Peki kolay mı reformların başarılı olması? Kolay değil elbette. İmkansız da değil ama zor. Şeriatla yönetilen bir ülke olarak ekonomik özgürlüğün de faiz ekonomisinin de ülkede uygulanabilirliği yok. Toplumun kültürel normlarında ciddi bir değişiklik şart yani.

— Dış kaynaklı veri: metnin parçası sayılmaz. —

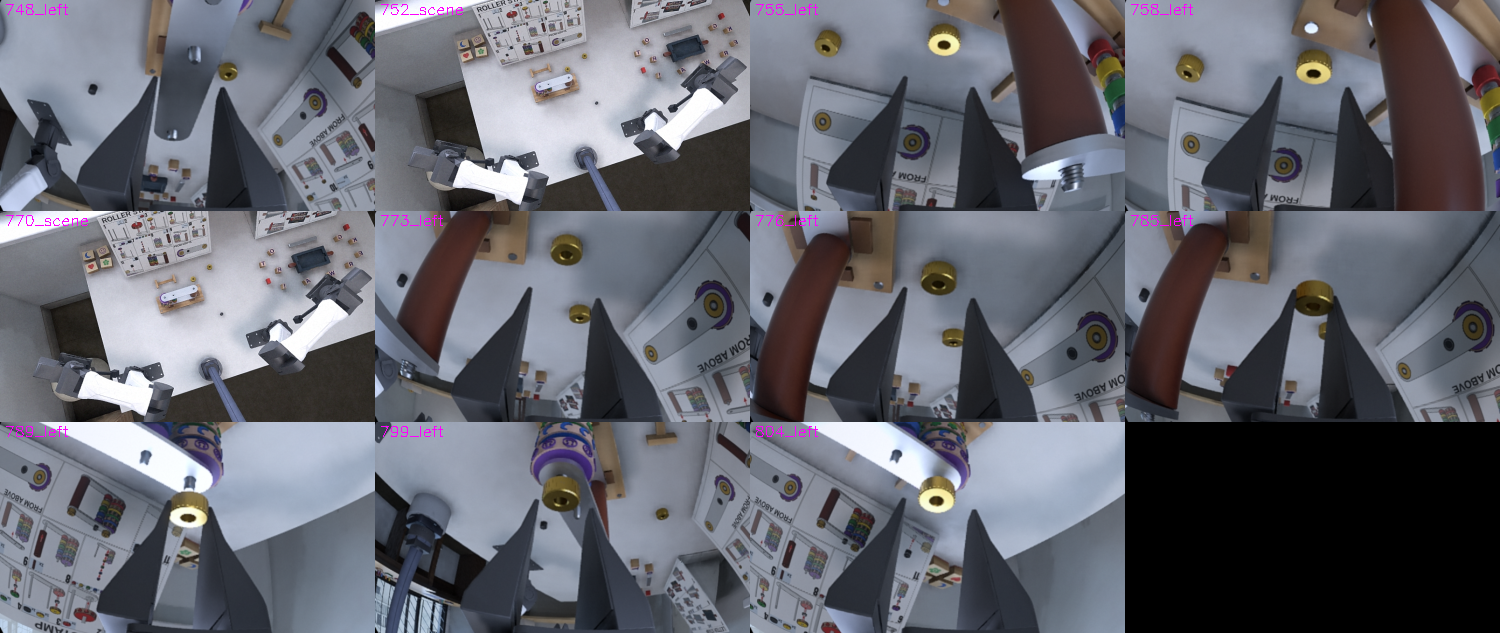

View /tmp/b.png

Ancak Veliaht Prens, zorlukların farkında, bu nedenle de “üstten, jakoben tarzda bir reform” dayatıyor topluma.
Bunları yaparken son derece tartışmalı, hatta korkunç uygulamalara da imza atıyor MbS. Kaşıkçı cinayeti ya da 2015’te Yemen iç savaşına, savaşı daha da kötüleştirecek müdahalesi, Lübnan Başbakanı Saad Al-Harari'yi bir ziyaretinde Riyad’da rehin alması gibi uygulamalara yani.
Sadece bölgede değil tüm dünyada yaptıklarıyla dikkat çeken, Suudi Arabistan’ı ekonomik bir çekim merkezi yapacak olan 2030 Vizyonu ile de en azılı düşmanlarını bile (Biden gibi) ayağına getiren ya da kendisine “katil” diyen (Erdoğan gibi) liderlerce “dostlukla” karşılanan biri Muhammed bin Selman.
Dostluğunu, desteğini, parasını almak için “katil” diyenler bile “sevgiyle” karşılıyorlar ülkelerinde onu. Bir zamanlar ettiği hakaretleri unutanlar bu genç Prens’in müttefiki olmak için yarışıyorlar.
Bazılarının ki stratejik tabii. Bazıların ki ise “tamamen duygusal”.